University of California – Comparative genomics
In this case, the user needed a complete comparison of all Human and Mouse chromosomes. Using Synamatix technologies, the task took 6h 37min in contrast to BLAST which takes 3 years in terms of processor time.

Flexibility of having multiple tools on a single programmable SynaBASE platform
The programmability of SynaBASE via the SynaAPI enables the development of tools, making analysis more flexible on a single SynaBASE. The SynaAPI facilitates the development of different applications on SynaBASE, where the user can utilise multiple tools to analyse the data. In a recent case, a user requested an analysis of a specific protein group. To achieve this, a set of source protein sequences were constructed into a SynaBASE. Several tools were applied to find similar proteins with SynaSearch. Protein sequences with a defined set of patterns were extracted using SXPRESearch. The identified sequences were then subjected to SynaTree where the relationships of the proteins were inferred.
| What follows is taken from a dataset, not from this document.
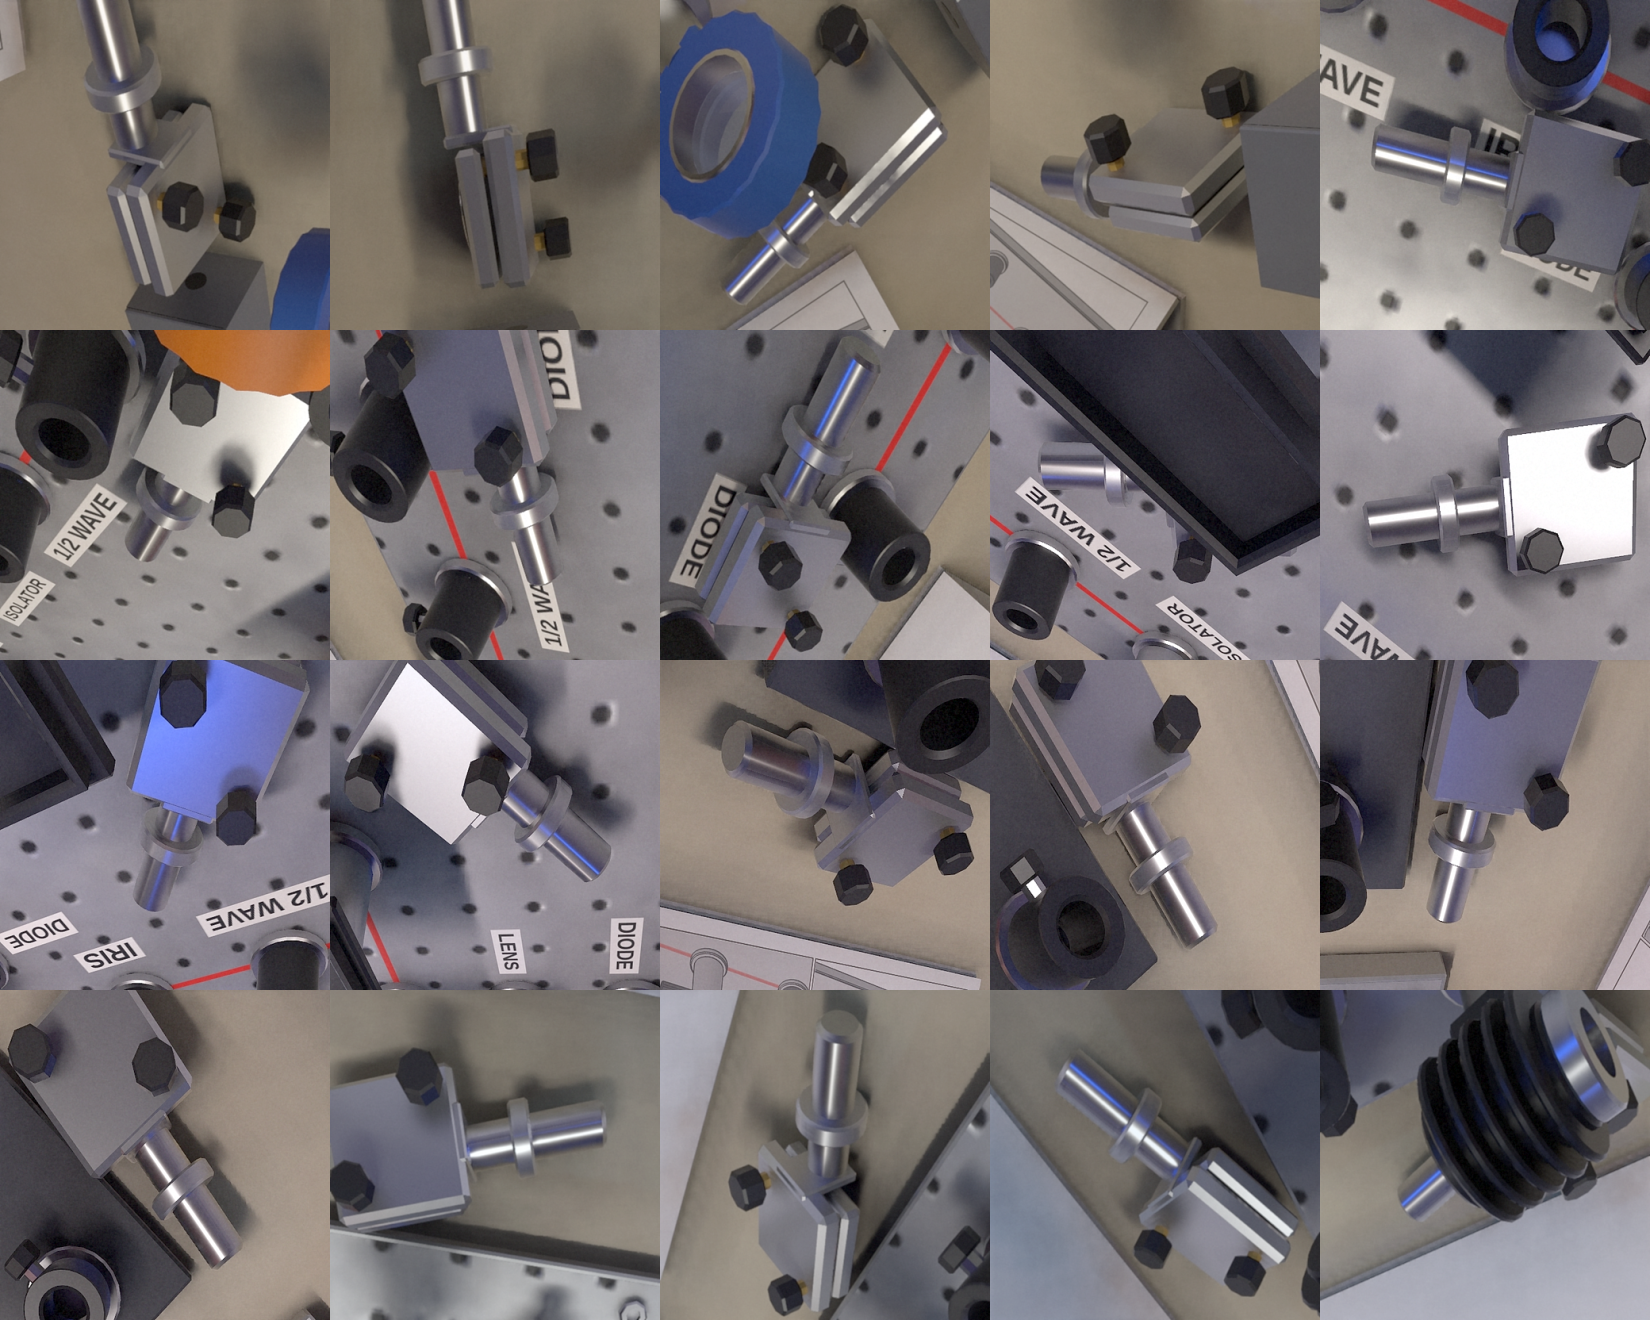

Having a single platform with multiple tools offers flexibility in analysis. At the same time, SynaAPI offers the opportunity to custom-develop applications for specific requirements. This extends the shelf-life and value of SynaBASE where users are not limited to single tool on a platform, but are open to leverage on other existing tools and develop new tools for novel requirements.